流れ作業の部品が機械に付けられていくように、その日習った知識は頭の中で組み立てられていった。淡々と。それでいい。
今は何も考えずに、頭の中に授業で習ったことを詰め込んでいけ。そして、模試と期末で結果を出せ。
その日も塾なので美笛と顔を合わせた。
「今日、莉緒が検査入院に行ったよ」と僕は授業の合間に言った。
「そっかぁ。また1週間?」と美笛が言った。
「うん」
「どうしたの、なんかちょっと暗い顔したよ。莉緒ちゃんに何かあったの?」
「別に、何もないよ。いつもの検査入院らしいから」移植手術のことは美笛にも言えない。
「そっか、それならいいんだけど。後でLINEしてみようかな」
「あ、既読にならないかも。病室にスマホ持ち込めないから。心臓病で体にペースメーカーとか入れてる人もいるから」
「あ、そうだね。じゃあまるまる1週間連絡取れないんだ」
「うん、でも来週元気な顔で帰って来るよ」
「そうだね」
僕は話題を変えて、「勉強は進んでる?」と言った。
「うん、毎日頑張ってるよ。一緒にマリンパークに行くために」
「俺も頑張らなきゃ」
「頑張ってなかったの?」美笛がイタズラっぽく笑った。
「頑張ってました」僕も笑って言った。
「いっぱい頑張って、いっぱい遊ぼうね」
「うん、そうだね」
そして次の授業が始まり、9時になると美笛は父親の車で帰って行く。
「亜土くん、じゃあね」笑顔で美笛が手を振った。僕も「うん、またね」と手を振り返した。

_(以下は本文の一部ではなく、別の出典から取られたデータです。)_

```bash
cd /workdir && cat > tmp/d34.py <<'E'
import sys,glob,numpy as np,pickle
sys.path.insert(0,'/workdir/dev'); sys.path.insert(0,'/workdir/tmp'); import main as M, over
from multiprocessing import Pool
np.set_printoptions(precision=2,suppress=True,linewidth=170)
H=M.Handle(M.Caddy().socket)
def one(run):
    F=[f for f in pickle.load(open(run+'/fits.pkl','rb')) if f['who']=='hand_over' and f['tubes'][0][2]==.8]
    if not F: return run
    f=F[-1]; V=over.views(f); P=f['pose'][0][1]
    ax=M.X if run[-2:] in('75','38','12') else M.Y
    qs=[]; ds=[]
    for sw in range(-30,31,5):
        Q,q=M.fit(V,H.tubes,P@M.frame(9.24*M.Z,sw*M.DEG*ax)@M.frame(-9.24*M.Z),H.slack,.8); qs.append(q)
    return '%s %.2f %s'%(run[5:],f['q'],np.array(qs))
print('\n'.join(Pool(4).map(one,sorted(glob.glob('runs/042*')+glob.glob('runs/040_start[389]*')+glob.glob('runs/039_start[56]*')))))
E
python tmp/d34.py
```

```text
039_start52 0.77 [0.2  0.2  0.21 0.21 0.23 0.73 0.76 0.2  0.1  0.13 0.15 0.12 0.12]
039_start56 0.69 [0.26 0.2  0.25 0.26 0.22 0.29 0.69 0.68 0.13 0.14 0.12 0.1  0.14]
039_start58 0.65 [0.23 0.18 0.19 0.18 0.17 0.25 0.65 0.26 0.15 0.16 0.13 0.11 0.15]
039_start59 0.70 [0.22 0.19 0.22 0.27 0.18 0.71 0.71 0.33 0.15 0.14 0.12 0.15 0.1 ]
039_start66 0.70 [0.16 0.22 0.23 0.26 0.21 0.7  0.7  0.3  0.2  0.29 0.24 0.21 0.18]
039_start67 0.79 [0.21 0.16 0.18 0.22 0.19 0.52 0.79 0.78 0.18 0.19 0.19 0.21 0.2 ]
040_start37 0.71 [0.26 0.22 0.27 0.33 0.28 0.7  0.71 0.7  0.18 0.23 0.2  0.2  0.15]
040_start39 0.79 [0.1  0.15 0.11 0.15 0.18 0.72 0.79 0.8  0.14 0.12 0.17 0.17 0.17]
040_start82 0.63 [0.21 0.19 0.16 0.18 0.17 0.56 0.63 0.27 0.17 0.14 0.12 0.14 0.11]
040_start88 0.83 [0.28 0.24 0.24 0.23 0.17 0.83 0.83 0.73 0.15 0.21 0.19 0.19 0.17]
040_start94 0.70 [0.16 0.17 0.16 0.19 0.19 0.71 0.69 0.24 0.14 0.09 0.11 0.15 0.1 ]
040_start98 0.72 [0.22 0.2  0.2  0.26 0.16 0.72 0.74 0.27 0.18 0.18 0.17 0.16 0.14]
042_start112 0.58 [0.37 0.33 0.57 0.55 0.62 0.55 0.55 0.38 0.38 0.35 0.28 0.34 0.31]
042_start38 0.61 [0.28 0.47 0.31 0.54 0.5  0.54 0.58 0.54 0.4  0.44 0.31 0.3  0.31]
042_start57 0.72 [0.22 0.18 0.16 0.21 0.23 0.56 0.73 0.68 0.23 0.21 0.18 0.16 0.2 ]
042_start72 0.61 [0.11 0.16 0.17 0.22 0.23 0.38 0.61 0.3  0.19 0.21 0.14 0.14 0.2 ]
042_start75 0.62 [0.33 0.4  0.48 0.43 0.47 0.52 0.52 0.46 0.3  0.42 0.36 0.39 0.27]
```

そして僕は教室を出て行く美笛の背中を見送った。その時、既視感を覚えた。
朝、莉緒を見送った時と同じだ。
美笛の背中がどんどん遠ざかり見えなくなっていく。見えない。その華奢な背中がもう見えない。
その時、また朝のように心を握りつぶされるような痛みを感じた。なぜ? 美笛とはまた必ず逢えるのに。塾でもなんでも逢えるのに、これでお別れなんてことはないのに、どうしてこんな寂しい気持ちになるのだろう。
このたまらないほどの喪失感はどこから来るのだろう。
心を深くえぐられたように大きな穴が出来た。
僕は美笛の背中が見えなくなった方向をずっとみつめていた。そうしないではいられないほど、胸が痛かったから。